Never has there been a better opportunity for consultants and brokers to redefine and maximize their value in the health insurance profession. Employers are increasingly aware that value-based benefits require more than a shift in marketing and one-shot discounts. Bonuses and incentives bind brokers and consultants to unvetted broad networks and short-lived, discount-driven savings. Provider discounts only work if you start with a common price, and hospital rates can vary 300% or more on medical billing codes.
Clients are demanding transparency, flexibility, and measurable ROI on their healthcare dollars.
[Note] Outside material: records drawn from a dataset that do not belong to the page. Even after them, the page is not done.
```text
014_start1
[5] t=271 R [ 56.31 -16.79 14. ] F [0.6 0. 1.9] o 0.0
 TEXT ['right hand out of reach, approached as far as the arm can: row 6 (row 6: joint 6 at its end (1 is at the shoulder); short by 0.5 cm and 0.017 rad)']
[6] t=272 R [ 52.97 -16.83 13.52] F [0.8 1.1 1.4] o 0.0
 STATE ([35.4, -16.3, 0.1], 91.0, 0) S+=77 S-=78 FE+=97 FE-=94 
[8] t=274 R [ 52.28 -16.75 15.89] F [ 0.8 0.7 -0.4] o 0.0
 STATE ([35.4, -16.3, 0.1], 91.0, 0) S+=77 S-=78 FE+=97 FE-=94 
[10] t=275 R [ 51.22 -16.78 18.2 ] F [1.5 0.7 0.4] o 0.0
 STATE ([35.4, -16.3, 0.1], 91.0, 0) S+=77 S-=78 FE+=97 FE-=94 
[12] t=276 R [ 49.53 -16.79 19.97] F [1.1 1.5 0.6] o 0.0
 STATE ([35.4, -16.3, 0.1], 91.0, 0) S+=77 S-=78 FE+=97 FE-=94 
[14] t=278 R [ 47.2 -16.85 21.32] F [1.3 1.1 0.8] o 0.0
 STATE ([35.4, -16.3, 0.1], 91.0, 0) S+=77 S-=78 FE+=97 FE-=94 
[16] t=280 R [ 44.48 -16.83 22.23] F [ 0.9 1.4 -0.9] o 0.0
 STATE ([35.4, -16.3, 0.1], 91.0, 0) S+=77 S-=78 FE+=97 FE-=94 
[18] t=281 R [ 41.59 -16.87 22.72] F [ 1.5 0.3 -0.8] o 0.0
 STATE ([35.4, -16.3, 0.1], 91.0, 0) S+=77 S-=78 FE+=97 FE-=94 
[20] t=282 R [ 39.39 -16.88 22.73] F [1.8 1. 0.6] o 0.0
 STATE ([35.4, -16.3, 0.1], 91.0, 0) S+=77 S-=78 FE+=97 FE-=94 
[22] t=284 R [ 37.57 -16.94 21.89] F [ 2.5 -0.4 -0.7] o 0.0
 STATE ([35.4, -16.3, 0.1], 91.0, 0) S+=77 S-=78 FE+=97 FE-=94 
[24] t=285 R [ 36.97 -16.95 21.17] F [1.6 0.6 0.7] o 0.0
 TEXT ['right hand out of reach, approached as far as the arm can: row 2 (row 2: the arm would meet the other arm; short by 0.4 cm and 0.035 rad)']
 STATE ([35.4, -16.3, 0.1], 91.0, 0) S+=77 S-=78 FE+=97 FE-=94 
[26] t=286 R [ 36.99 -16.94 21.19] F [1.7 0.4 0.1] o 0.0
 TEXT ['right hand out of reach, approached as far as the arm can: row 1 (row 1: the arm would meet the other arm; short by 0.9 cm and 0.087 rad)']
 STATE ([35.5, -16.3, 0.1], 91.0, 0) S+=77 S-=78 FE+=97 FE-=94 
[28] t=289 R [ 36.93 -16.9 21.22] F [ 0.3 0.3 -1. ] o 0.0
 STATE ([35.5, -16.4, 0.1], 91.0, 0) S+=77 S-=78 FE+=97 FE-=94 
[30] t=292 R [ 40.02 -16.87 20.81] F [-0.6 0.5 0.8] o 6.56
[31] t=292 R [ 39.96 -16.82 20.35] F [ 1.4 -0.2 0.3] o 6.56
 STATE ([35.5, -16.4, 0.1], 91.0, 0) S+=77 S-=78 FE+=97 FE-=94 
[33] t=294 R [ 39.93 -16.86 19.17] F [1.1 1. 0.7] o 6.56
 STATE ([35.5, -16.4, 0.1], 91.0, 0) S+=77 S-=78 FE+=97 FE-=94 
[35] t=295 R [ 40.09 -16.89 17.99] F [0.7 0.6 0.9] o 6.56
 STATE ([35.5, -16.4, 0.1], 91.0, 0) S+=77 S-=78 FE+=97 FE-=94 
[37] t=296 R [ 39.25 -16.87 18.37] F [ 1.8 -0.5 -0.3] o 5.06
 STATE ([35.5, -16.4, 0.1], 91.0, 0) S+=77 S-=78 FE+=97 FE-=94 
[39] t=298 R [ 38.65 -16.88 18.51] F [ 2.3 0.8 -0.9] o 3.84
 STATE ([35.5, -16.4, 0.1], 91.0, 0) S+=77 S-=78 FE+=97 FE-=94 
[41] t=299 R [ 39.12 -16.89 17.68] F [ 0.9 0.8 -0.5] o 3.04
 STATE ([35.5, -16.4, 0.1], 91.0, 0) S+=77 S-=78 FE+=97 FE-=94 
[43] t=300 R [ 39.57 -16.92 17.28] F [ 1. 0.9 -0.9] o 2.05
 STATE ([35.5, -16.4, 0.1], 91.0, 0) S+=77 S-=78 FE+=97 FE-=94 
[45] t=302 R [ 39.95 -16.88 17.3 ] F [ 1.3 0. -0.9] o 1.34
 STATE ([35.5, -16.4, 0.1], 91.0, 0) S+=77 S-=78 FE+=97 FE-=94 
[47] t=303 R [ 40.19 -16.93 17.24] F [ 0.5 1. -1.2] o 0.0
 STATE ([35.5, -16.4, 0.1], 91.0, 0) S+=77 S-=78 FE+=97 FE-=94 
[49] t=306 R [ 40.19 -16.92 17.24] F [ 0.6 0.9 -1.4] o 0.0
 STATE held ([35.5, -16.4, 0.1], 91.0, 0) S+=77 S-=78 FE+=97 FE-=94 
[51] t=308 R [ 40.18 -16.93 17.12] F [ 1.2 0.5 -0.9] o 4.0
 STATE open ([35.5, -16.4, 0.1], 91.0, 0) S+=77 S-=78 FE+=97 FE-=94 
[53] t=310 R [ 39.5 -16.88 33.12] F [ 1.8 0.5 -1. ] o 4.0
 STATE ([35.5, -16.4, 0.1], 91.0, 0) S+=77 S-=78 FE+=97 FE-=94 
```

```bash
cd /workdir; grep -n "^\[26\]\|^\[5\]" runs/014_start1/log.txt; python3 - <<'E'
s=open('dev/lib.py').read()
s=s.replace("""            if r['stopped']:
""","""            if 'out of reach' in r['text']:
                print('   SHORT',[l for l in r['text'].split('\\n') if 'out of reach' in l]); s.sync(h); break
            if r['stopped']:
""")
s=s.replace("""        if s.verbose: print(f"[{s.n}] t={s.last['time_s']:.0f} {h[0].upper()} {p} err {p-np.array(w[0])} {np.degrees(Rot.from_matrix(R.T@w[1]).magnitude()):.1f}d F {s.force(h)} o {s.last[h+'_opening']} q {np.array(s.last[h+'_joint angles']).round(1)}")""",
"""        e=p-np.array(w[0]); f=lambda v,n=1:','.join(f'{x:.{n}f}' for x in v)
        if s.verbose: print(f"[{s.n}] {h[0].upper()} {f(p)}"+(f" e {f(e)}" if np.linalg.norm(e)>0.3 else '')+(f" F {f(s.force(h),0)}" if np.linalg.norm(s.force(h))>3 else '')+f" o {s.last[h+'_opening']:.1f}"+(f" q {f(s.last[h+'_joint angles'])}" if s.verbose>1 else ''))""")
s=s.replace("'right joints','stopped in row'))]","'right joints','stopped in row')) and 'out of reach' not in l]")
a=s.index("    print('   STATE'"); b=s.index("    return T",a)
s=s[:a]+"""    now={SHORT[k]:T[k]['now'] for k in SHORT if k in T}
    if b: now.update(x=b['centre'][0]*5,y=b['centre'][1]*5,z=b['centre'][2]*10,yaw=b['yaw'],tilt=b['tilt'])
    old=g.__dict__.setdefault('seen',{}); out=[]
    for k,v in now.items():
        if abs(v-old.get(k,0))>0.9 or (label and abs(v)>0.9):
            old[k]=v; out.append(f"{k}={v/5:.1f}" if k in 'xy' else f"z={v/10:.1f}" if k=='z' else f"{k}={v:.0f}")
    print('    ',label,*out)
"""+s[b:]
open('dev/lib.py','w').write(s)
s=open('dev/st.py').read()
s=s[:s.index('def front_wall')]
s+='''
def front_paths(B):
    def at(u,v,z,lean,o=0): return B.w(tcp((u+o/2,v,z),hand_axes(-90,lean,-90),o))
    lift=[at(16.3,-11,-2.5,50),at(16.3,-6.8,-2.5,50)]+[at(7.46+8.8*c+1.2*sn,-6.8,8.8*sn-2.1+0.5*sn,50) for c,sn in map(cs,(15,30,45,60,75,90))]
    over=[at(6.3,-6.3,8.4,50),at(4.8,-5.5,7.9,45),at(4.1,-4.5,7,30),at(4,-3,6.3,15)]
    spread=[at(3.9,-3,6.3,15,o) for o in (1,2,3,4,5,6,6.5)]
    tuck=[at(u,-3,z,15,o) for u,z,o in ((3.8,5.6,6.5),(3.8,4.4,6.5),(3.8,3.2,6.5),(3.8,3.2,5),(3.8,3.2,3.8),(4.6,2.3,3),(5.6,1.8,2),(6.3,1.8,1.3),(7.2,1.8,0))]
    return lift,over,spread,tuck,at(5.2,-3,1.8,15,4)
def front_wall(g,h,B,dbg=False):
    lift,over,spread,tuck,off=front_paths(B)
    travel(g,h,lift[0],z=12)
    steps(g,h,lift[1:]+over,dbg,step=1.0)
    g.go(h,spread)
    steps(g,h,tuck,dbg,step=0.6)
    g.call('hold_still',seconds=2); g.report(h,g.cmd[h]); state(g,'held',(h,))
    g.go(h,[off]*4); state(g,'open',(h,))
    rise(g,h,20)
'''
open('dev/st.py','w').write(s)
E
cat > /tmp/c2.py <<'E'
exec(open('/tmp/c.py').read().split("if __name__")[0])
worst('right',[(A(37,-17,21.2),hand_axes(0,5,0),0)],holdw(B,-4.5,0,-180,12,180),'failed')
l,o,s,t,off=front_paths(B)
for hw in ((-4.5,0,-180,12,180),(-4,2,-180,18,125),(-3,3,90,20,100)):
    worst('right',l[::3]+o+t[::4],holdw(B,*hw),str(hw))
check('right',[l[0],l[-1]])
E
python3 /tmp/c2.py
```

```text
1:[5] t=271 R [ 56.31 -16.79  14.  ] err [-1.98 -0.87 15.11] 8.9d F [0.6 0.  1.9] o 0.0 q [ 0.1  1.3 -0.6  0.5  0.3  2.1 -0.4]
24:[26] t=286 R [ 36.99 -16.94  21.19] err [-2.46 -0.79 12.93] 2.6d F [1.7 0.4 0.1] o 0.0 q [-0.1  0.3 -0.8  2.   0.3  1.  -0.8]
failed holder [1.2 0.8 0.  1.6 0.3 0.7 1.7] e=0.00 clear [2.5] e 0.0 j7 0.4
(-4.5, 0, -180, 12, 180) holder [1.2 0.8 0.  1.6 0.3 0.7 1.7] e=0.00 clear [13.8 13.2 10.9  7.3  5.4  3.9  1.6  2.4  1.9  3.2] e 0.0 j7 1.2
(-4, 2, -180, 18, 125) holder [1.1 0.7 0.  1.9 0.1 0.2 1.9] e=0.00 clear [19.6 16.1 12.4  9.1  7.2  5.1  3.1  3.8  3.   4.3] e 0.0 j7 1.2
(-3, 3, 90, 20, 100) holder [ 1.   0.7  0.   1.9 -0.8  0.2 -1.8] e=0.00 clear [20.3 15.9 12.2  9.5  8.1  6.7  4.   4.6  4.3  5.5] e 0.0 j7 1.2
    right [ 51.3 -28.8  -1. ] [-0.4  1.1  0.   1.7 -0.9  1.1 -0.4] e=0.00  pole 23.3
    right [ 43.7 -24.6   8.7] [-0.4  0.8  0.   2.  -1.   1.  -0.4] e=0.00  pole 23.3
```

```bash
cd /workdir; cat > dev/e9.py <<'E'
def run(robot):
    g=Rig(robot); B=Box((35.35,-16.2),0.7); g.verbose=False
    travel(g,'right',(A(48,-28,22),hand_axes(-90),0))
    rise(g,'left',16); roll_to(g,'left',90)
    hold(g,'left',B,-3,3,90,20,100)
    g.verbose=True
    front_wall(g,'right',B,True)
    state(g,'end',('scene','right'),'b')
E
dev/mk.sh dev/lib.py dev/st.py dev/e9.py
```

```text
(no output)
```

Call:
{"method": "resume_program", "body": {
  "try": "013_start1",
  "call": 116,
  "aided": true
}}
In a performance-based arrangement, brokers and consultants can build creative compensation packages that allow for variable compensation to be earned based on achieving specific metrics and maintaining pre-defined standards.
This re-alignment of client-consultant interests could be the single most important change in the health plan delivery space.
- Chris Wilson, Healthcare Highways SVP of Business Development
Offer your clients a variety of integrated, flexible health plan and network solutions with the data access and transparency needed to gain cost-savings insights and dedicated customer service and efficient reimbursement models. Stand head and shoulders above your competition by offering your clients health benefit options that:
Control and lower Total Cost of Care sustainably, year after year
Increase communication, efficiency, and improve member health outcomes
Offer flexibility through direct replacement or side-by-side solutions
Provide a single point of contact for communication
Provide transparent, near real-time data access and reporting
Provide ongoing support: implementation guidance and planning, portals, tutorials, and guidebooks
Carefully selected networks deliver what employers need to quell inefficient care and rising costs, while increasing improved patient outcomes, strengthening the patient/PCP relationship, and empowering primary care physicians.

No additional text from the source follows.